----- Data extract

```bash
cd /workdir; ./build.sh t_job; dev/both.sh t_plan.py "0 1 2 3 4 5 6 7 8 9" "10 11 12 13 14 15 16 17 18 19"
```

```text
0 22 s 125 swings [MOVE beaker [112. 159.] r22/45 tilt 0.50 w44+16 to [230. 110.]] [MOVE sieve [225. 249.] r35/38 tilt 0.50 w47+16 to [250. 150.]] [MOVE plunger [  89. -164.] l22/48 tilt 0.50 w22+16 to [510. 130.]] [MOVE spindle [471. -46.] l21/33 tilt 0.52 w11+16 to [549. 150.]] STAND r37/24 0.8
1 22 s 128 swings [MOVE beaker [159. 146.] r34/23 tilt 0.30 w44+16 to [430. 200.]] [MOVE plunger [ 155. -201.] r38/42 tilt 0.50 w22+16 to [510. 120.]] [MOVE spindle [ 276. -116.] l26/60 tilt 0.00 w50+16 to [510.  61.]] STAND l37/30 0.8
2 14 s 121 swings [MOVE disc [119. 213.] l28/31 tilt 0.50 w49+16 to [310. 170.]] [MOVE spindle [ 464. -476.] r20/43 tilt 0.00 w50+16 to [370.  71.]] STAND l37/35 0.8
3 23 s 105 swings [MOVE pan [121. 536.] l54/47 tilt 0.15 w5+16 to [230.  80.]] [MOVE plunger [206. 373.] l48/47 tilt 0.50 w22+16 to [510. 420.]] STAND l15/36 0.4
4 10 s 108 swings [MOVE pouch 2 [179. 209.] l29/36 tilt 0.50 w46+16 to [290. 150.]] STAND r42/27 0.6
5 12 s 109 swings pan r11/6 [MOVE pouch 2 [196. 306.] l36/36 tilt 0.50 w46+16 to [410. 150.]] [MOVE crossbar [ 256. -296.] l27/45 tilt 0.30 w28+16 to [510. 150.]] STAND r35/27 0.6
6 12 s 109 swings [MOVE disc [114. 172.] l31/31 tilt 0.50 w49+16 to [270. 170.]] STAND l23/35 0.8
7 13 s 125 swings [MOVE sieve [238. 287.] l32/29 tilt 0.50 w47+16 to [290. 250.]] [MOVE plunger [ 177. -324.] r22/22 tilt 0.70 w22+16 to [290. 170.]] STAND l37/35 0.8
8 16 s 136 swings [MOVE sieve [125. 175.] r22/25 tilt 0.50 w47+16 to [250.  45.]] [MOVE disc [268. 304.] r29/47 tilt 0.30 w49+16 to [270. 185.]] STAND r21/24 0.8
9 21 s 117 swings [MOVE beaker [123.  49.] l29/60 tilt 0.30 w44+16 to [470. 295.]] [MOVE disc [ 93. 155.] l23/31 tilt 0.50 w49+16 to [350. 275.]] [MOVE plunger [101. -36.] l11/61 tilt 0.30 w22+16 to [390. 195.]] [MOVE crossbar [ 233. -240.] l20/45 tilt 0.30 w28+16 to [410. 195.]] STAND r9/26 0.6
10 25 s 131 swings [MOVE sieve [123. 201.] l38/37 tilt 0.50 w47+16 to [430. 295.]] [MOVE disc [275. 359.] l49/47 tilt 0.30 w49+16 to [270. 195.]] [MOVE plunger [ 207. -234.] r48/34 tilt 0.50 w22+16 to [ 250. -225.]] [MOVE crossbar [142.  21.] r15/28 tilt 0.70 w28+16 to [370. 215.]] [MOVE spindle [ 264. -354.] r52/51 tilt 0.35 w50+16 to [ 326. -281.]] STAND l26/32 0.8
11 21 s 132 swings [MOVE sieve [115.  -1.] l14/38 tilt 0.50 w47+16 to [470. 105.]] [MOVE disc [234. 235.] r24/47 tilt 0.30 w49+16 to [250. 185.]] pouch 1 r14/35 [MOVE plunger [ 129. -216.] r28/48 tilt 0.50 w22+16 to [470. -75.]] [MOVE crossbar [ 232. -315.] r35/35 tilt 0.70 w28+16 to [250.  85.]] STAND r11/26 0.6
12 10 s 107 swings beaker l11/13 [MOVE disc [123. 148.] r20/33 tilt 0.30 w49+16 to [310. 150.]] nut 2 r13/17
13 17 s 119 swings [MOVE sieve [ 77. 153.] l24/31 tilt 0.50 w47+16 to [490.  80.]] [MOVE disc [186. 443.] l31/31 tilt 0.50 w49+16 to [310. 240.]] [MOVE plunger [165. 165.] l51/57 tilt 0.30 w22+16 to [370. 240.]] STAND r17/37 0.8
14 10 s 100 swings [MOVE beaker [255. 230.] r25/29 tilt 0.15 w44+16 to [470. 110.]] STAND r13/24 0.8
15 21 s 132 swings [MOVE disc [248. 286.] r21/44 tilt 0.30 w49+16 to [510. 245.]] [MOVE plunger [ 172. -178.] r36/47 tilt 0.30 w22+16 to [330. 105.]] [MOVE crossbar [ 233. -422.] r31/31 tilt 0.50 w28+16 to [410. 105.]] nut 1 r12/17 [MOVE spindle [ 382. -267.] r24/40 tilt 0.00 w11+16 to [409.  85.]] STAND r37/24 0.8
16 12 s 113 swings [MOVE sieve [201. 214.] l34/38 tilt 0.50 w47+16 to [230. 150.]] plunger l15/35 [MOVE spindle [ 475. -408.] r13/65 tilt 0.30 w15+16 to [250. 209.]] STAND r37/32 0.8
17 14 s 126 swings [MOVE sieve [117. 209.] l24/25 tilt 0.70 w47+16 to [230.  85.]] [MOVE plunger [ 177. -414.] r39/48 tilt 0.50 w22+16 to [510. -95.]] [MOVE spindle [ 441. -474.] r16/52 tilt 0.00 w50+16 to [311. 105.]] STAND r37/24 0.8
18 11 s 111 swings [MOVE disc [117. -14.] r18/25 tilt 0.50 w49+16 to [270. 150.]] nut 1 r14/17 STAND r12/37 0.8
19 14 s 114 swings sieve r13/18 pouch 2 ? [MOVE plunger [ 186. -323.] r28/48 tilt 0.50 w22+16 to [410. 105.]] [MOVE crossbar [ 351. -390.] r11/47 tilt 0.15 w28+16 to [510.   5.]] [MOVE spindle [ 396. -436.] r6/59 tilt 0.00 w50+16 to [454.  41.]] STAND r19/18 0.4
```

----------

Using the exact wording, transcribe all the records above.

```bash
cd /workdir; ./build.sh t_job; dev/both.sh t_plan.py "0 1 2 3 4 5 6 7 8 9" "10 11 12 13 14 15 16 17 18 19"
```

```text
0 22 s 125 swings [MOVE beaker [112. 159.] r22/45 tilt 0.50 w44+16 to [230. 110.]] [MOVE sieve [225. 249.] r35/38 tilt 0.50 w47+16 to [250. 150.]] [MOVE plunger [  89. -164.] l22/48 tilt 0.50 w22+16 to [510. 130.]] [MOVE spindle [471. -46.] l21/33 tilt 0.52 w11+16 to [549. 150.]] STAND r37/24 0.8
1 22 s 128 swings [MOVE beaker [159. 146.] r34/23 tilt 0.30 w44+16 to [430. 200.]] [MOVE plunger [ 155. -201.] r38/42 tilt 0.50 w22+16 to [510. 120.]] [MOVE spindle [ 276. -116.] l26/60 tilt 0.00 w50+16 to [510.  61.]] STAND l37/30 0.8
2 14 s 121 swings [MOVE disc [119. 213.] l28/31 tilt 0.50 w49+16 to [310. 170.]] [MOVE spindle [ 464. -476.] r20/43 tilt 0.00 w50+16 to [370.  71.]] STAND l37/35 0.8
3 23 s 105 swings [MOVE pan [121. 536.] l54/47 tilt 0.15 w5+16 to [230.  80.]] [MOVE plunger [206. 373.] l48/47 tilt 0.50 w22+16 to [510. 420.]] STAND l15/36 0.4
4 10 s 108 swings [MOVE pouch 2 [179. 209.] l29/36 tilt 0.50 w46+16 to [290. 150.]] STAND r42/27 0.6
5 12 s 109 swings pan r11/6 [MOVE pouch 2 [196. 306.] l36/36 tilt 0.50 w46+16 to [410. 150.]] [MOVE crossbar [ 256. -296.] l27/45 tilt 0.30 w28+16 to [510. 150.]] STAND r35/27 0.6
6 12 s 109 swings [MOVE disc [114. 172.] l31/31 tilt 0.50 w49+16 to [270. 170.]] STAND l23/35 0.8
7 13 s 125 swings [MOVE sieve [238. 287.] l32/29 tilt 0.50 w47+16 to [290. 250.]] [MOVE plunger [ 177. -324.] r22/22 tilt 0.70 w22+16 to [290. 170.]] STAND l37/35 0.8
8 16 s 136 swings [MOVE sieve [125. 175.] r22/25 tilt 0.50 w47+16 to [250.  45.]] [MOVE disc [268. 304.] r29/47 tilt 0.30 w49+16 to [270. 185.]] STAND r21/24 0.8
9 21 s 117 swings [MOVE beaker [123.  49.] l29/60 tilt 0.30 w44+16 to [470. 295.]] [MOVE disc [ 93. 155.] l23/31 tilt 0.50 w49+16 to [350. 275.]] [MOVE plunger [101. -36.] l11/61 tilt 0.30 w22+16 to [390. 195.]] [MOVE crossbar [ 233. -240.] l20/45 tilt 0.30 w28+16 to [410. 195.]] STAND r9/26 0.6
10 25 s 131 swings [MOVE sieve [123. 201.] l38/37 tilt 0.50 w47+16 to [430. 295.]] [MOVE disc [275. 359.] l49/47 tilt 0.30 w49+16 to [270. 195.]] [MOVE plunger [ 207. -234.] r48/34 tilt 0.50 w22+16 to [ 250. -225.]] [MOVE crossbar [142.  21.] r15/28 tilt 0.70 w28+16 to [370. 215.]] [MOVE spindle [ 264. -354.] r52/51 tilt 0.35 w50+16 to [ 326. -281.]] STAND l26/32 0.8
11 21 s 132 swings [MOVE sieve [115.  -1.] l14/38 tilt 0.50 w47+16 to [470. 105.]] [MOVE disc [234. 235.] r24/47 tilt 0.30 w49+16 to [250. 185.]] pouch 1 r14/35 [MOVE plunger [ 129. -216.] r28/48 tilt 0.50 w22+16 to [470. -75.]] [MOVE crossbar [ 232. -315.] r35/35 tilt 0.70 w28+16 to [250.  85.]] STAND r11/26 0.6
12 10 s 107 swings beaker l11/13 [MOVE disc [123. 148.] r20/33 tilt 0.30 w49+16 to [310. 150.]] nut 2 r13/17
13 17 s 119 swings [MOVE sieve [ 77. 153.] l24/31 tilt 0.50 w47+16 to [490.  80.]] [MOVE disc [186. 443.] l31/31 tilt 0.50 w49+16 to [310. 240.]] [MOVE plunger [165. 165.] l51/57 tilt 0.30 w22+16 to [370. 240.]] STAND r17/37 0.8
14 10 s 100 swings [MOVE beaker [255. 230.] r25/29 tilt 0.15 w44+16 to [470. 110.]] STAND r13/24 0.8
15 21 s 132 swings [MOVE disc [248. 286.] r21/44 tilt 0.30 w49+16 to [510. 245.]] [MOVE plunger [ 172. -178.] r36/47 tilt 0.30 w22+16 to [330. 105.]] [MOVE crossbar [ 233. -422.] r31/31 tilt 0.50 w28+16 to [410. 105.]] nut 1 r12/17 [MOVE spindle [ 382. -267.] r24/40 tilt 0.00 w11+16 to [409.  85.]] STAND r37/24 0.8
16 12 s 113 swings [MOVE sieve [201. 214.] l34/38 tilt 0.50 w47+16 to [230. 150.]] plunger l15/35 [MOVE spindle [ 475. -408.] r13/65 tilt 0.30 w15+16 to [250. 209.]] STAND r37/32 0.8
17 14 s 126 swings [MOVE sieve [117. 209.] l24/25 tilt 0.70 w47+16 to [230.  85.]] [MOVE plunger [ 177. -414.] r39/48 tilt 0.50 w22+16 to [510. -95.]] [MOVE spindle [ 441. -474.] r16/52 tilt 0.00 w50+16 to [311. 105.]] STAND r37/24 0.8
18 11 s 111 swings [MOVE disc [117. -14.] r18/25 tilt 0.50 w49+16 to [270. 150.]] nut 1 r14/17 STAND r12/37 0.8
19 14 s 114 swings sieve r13/18 pouch 2 ? [MOVE plunger [ 186. -323.] r28/48 tilt 0.50 w22+16 to [410. 105.]] [MOVE crossbar [ 351. -390.] r11/47 tilt 0.15 w28+16 to [510.   5.]] [MOVE spindle [ 396. -436.] r6/59 tilt 0.00 w50+16 to [454.  41.]] STAND r19/18 0.4
```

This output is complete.